3. Plaintiffs’ Proposed High-Hit Search Strings
When Essentia ran the 16 high-hit search strings, identified unique responses ranged from 1,184 to 110,123. (Doc. 163-2). Review of the 146,311 unique resources identified through the original disputed high-hit search strings would entail significant expense to Essentia. Plaintiffs’ proposed modification of some of the high-hit search strings, but the court understands from the parties’ briefing that Essentia has not run all of the modified searches so the number of unique responses to each is not yet known. Review of plaintiffs’ modifications to the high-hit search strings confirms that none include more than one numerical connector, and impact of the “one numerical connector” restriction of Essentia's search platform is therefore not apparent to the court.
*6 Because of those uncertainties, the court will not order that Essentia produce documents responsive to the sixteen proposed high-hit search strings at this time. The court will, however, order that Essentia determine the number of unique resources that would be identified through each of those search strings, as modified by plaintiffs, and provide that information to plaintiffs. As it concerns plaintiffs’ high-hit search strings, the motion to compel will be denied without prejudice to filing a later motion after Essentia has provided data on unique resources identified through plaintiffs’ modified proposed high-hit search strings. In the interim, plaintiffs are directed to consider possible additional modifications to their proposed search strings that would address Essentia's stated objections. Plaintiffs are further directed to prioritize the search strings. It is unlikely, for example, that the court would order that Essentia review documents in a search string such as #52, which identified 110,123 unique resources.
Conclusion
For the reasons discussed above, plaintiffs’ motion concerning search terms, (Doc. 157), is GRANTED IN PART. Within 30 days of the date of this order, Essentia is directed to review the documents identified through each of the 15 low-hit search strings and to produce the identified documents which are responsive to plaintiffs’ requests for production.

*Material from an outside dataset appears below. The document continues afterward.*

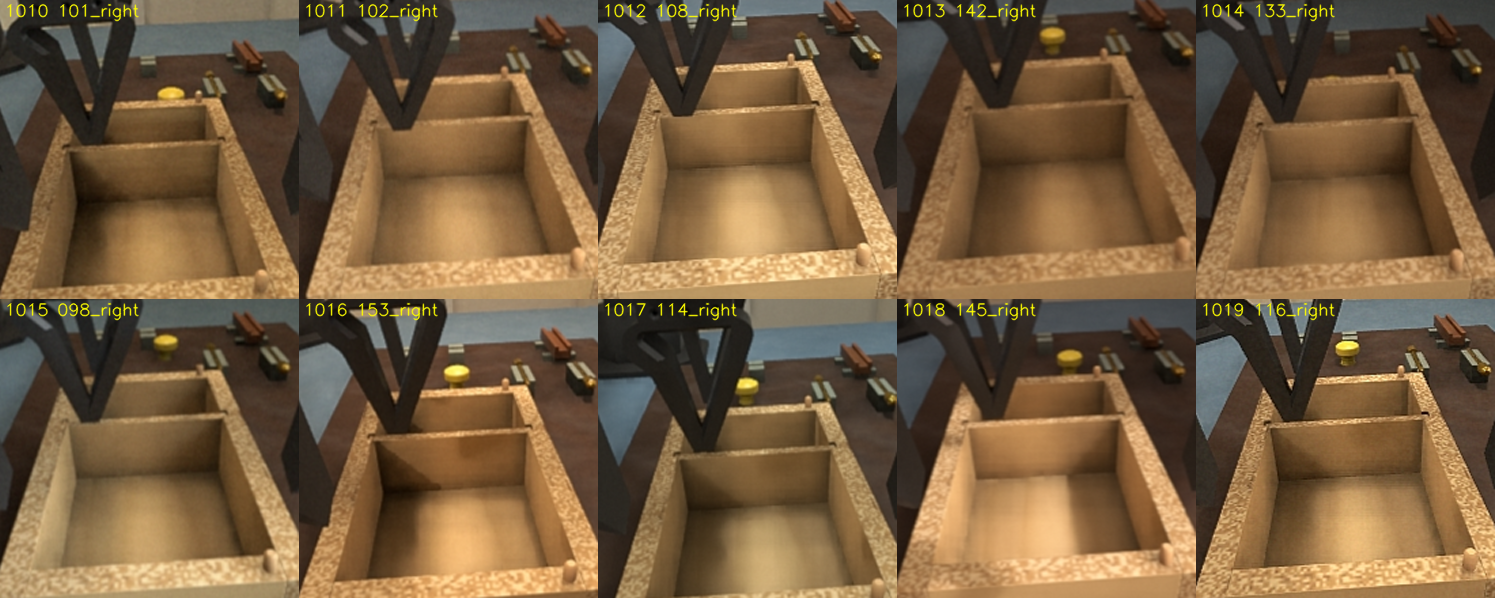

Concerning plaintiffs’ proposed high-hit search strings, within 30 days Essentia is directed to determine the number of unique resources that would be identified through each of those search strings, as modified by plaintiffs, and provide that information to plaintiffs. In the interim, plaintiffs are directed to consider possible additional modifications to their proposed search strings that would address Essentia's stated objections and to prioritize their requests as to the proposed high-hit search strings.
To the extent plaintiffs’ motion is DENIED, that ruling is without prejudice to plaintiffs filing a later motion after the steps described above have been completed.
IT IS SO ORDERED.
Dated this 25th day of February, 2022.
Footnotes
The parties participated in a dispute resolution conference as required by Civil Local Rule 37.1, and following that conference, the court authorized plaintiffs to file the current motion. (Doc. 116, p. 2).
Essentia states it ran all 138 search strings that plaintiffs originally proposed. (Doc. 162, p. 8). Essentia has not explained any additional “complex technical process” that might be required if the court were to order review of documents identified through plaintiffs’ originally proposed search strings, though the court recognizes that additional search strings would need to be developed to address any modifications to the search strings that have already been run.
A numerical connector is a search function that requires search terms to appear within a specified number of terms of each other, e.g., “injectable w/3 medication.” (Doc. 162, p. 4 n.3).